Authorization, on the other hand, has not transitioned to the cloud. Authorization, or access control, is the process of discerning what you can see and do once you’re logged in. Unlike authentication, authorization is a problem that is far from being solved.
The problem is that there aren’t any industry standards for authorization. You can apply some patterns like role-based access control (RBAC) and attribute-based access control (ABAC), but there are no standards because authorization is a domain-specific problem. There aren’t any developer services either. Can you think of a Twilio or a Stripe for authorization? And because there are no standards, or developer services to speak of, companies lose agility because they have to spend time building an in-house authorization system and go through the pain that entails.
You have to think about the opportunity cost. How much will it cost you to spend time developing and maintaining an in-house access control system, instead of focusing on your value propositions? And, unfortunately, when companies do this themselves they do it poorly. This is the reason that broken access control ranks #1 in the top 10 security issues listed by the open web application security project (OWASP). It seems like we really dug ourselves into a pretty big hole and now it’s time to dig ourselves back out.
Let’s look at how we got here. There have been three transitions that have affected the world of software in general and authorization in particular:
1. Transition to SaaS: Authentication made the move successfully, but access control hasn’t. If we dig into why, we see that back in the day, when applications just talked to the operating system, we had a directory, like LDAP. In this directory, you had groups, with users assigned to those groups. Those groups would typically map to your business application roles and things were pretty simple. But now, we don’t have an operating system or a global directory that we can query, so every application has to reinvent the authorization process.

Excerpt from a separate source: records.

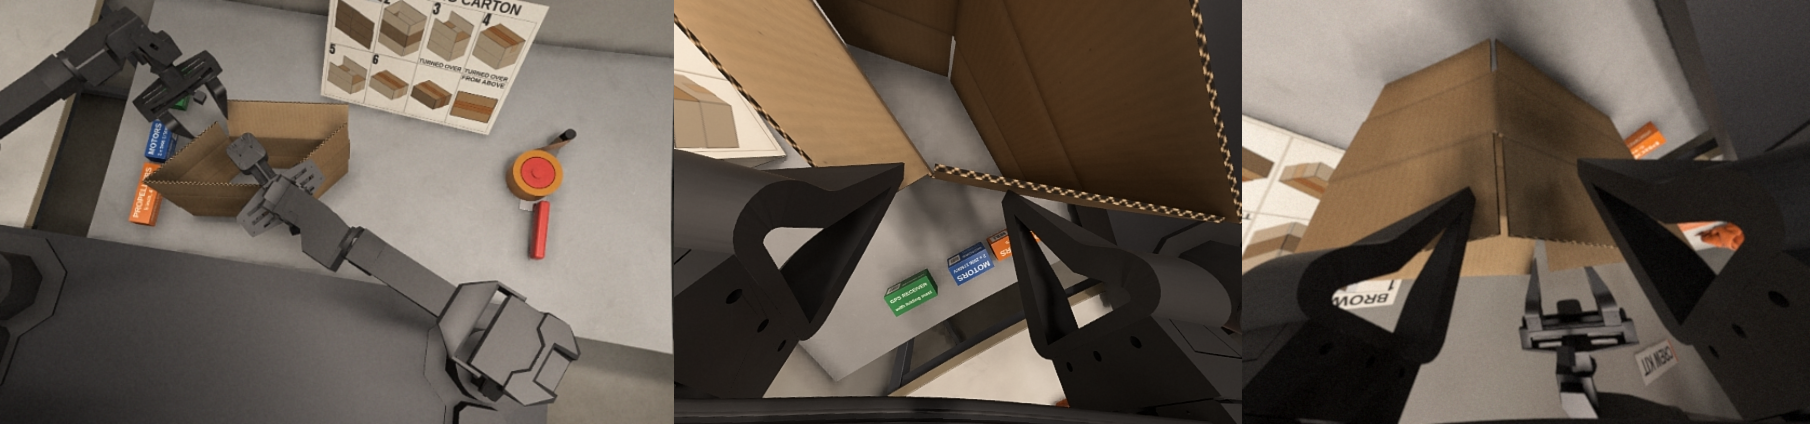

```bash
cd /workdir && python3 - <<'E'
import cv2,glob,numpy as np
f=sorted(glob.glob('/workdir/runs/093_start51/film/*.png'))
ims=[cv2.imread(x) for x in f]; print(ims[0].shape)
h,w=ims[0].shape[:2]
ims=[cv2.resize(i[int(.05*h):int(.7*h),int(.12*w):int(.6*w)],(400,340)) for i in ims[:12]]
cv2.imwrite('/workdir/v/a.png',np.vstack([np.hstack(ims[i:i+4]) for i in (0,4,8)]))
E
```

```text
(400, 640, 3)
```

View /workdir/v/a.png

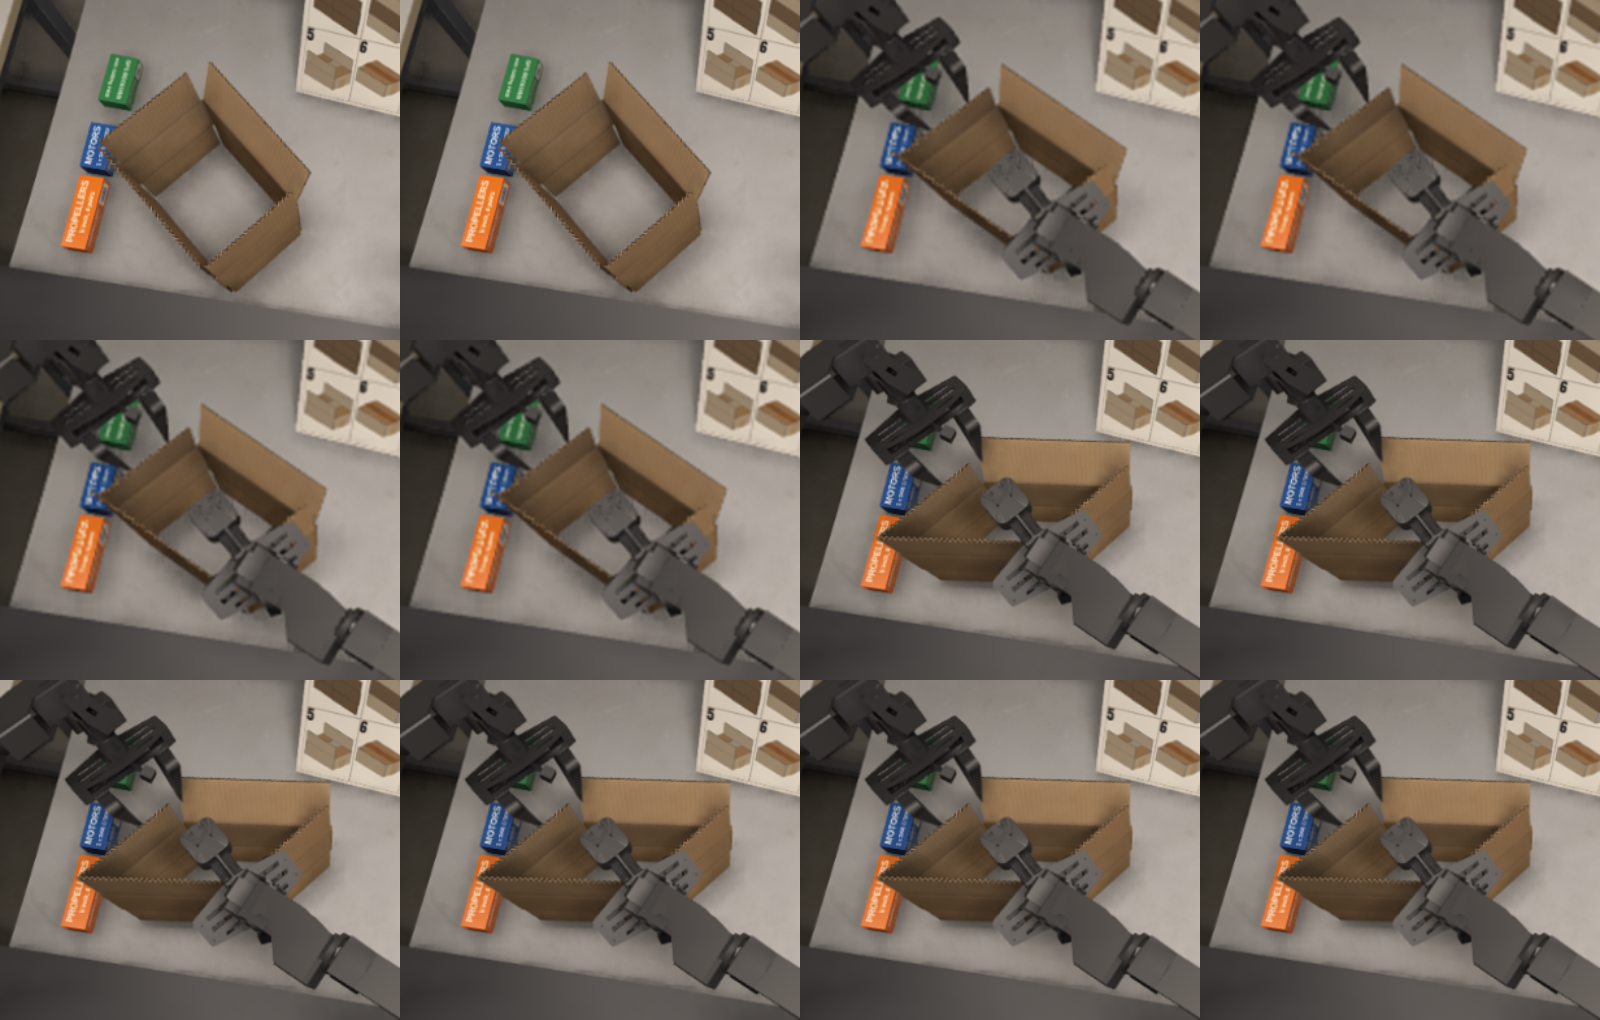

2. Rise of microservices: We’ve seen an architectural shift moving from monolithic applications into microservices. Back when we had monoliths, authorization happened at one time and in one place in the code. Today, we have multiple microservices, and each microservice has to do its own authorization. We also have to think about authorizing interactions between microservices, so that only the right interaction patterns are allowed.
3. Zero-trust: The move from the perimeter-based security approach to zero trust security. With zero trust, a lot of the responsibility for security moved away from the environment and into the application.
We have a new world order now where everything is in the cloud, everything is a microservice, and zero trust is a must. Unfortunately, not all applications have caught up with this new paradigm, and when we compare well-architected applications to poorly architected ones we clearly see five anti-patterns and five corresponding best practices emerge.
Today, every service authorizes on its own. If each microservice has to worry about its authorization, each microservice is likely to do it a little bit differently. So when you want to change the authorization behavior across your entire system, you have to think about how each microservice has to be updated and how the authorization logic works in that microservice, which becomes very difficult as you add more microservices to your system.
The best practice that we want to consider is to extract the authorization logic out of the microservices and create a purpose-built microservice that will only deal with authorization.
In the past couple of years, large organizations have begun publishing papers that describe how their purpose-built authorization system works. It all started with the Google Zanzibar paper that describes how they built  the authorization system for Google Drive and other services. Other companies followed and described how they built their purpose-built authorization service and a distributed system around it. These include Intuit’s AuthZ paper, Airbnb’s Himeji, Carta’s AuthZ, and Netflix’s PAS. We are now starting to distill these learnings and are putting them into software.
The second anti-pattern is baking coarse-grained roles into your application.